在法院依法公开审理后,被告依据《中华人民共和国民事诉讼法(试行)》第四十五条第一款的规定,请求进行调解。原告同意。
一九八四年十月二十七日,上海市中级人民法院依据民诉法(试行)第九十七条的规定,在查明事实,分清是非的基础上,又鉴于原告考虑到被告接受担保货款三万四千马克限额的事实,经调解达成如下协议。
一、被告应在一九八四年十一月十日前,将巴拿马海洋霸王航海公司向被告提供的用以支付原告货款的担保金三万四千西德马克偿还原告。
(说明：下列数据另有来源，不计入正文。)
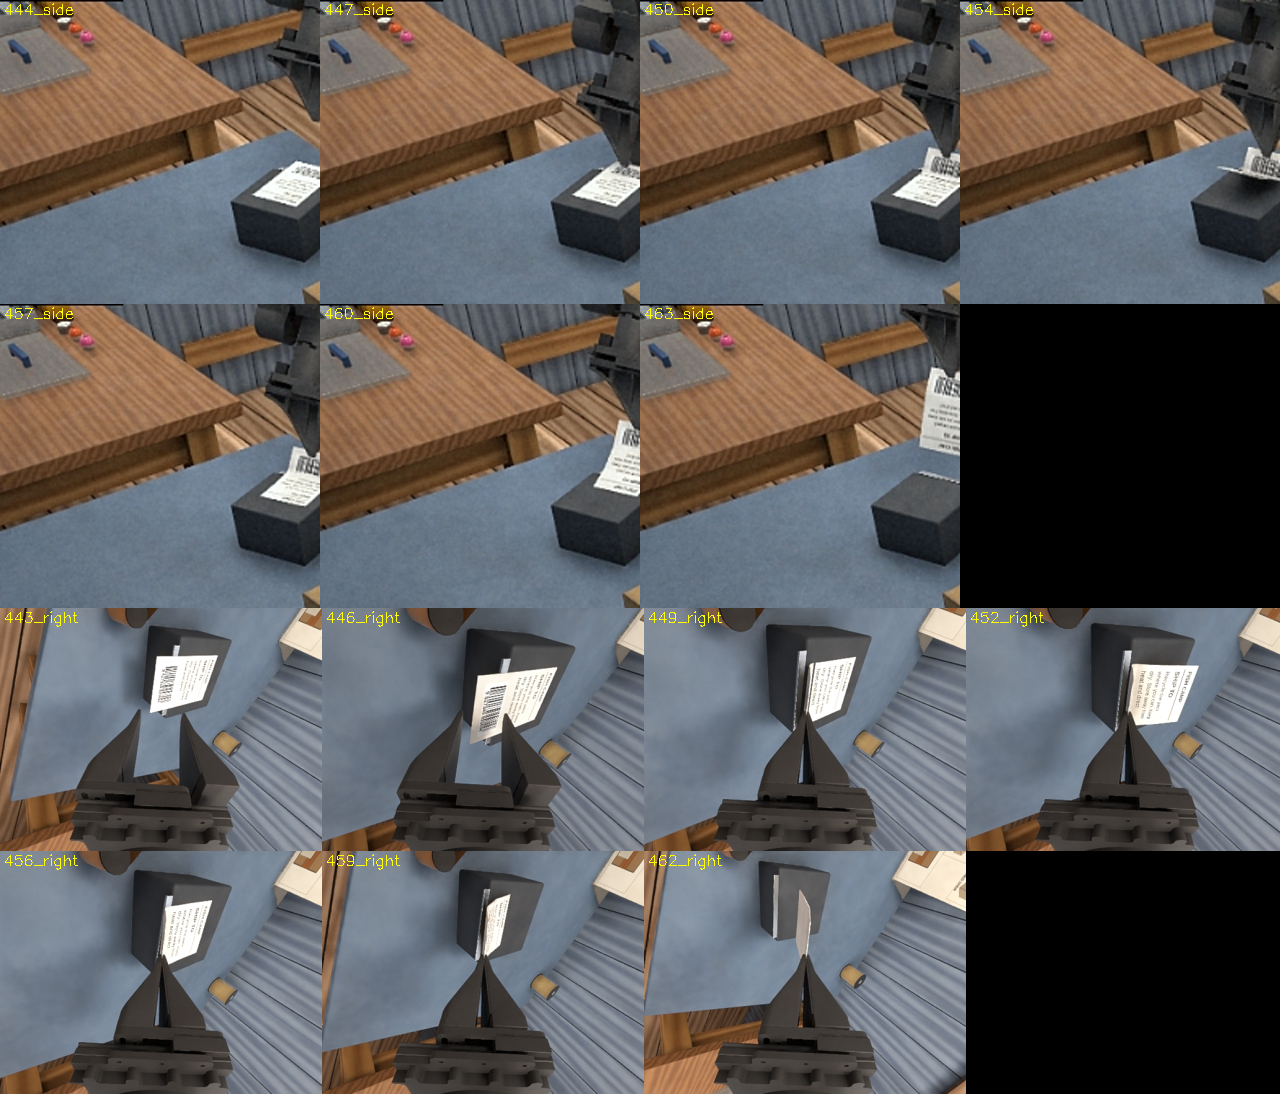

二、诉讼费七百一十一点二三西德马克,由被告从其接受的巴拿马海洋霸王航海公司提供的诉讼费用担保中支付。
三、原、被告的律师费用自理
最高人民法院审判委员会一九八五年八月十七日第二百三十二次会议,依照《中华人民共和国人民法院组织法》第十一条第一款的规定,在总结审判经验时,认为上海市中级人民法院对该案的审理,分清了是非,明确了责任,依法维护了外国当事人的正当权益。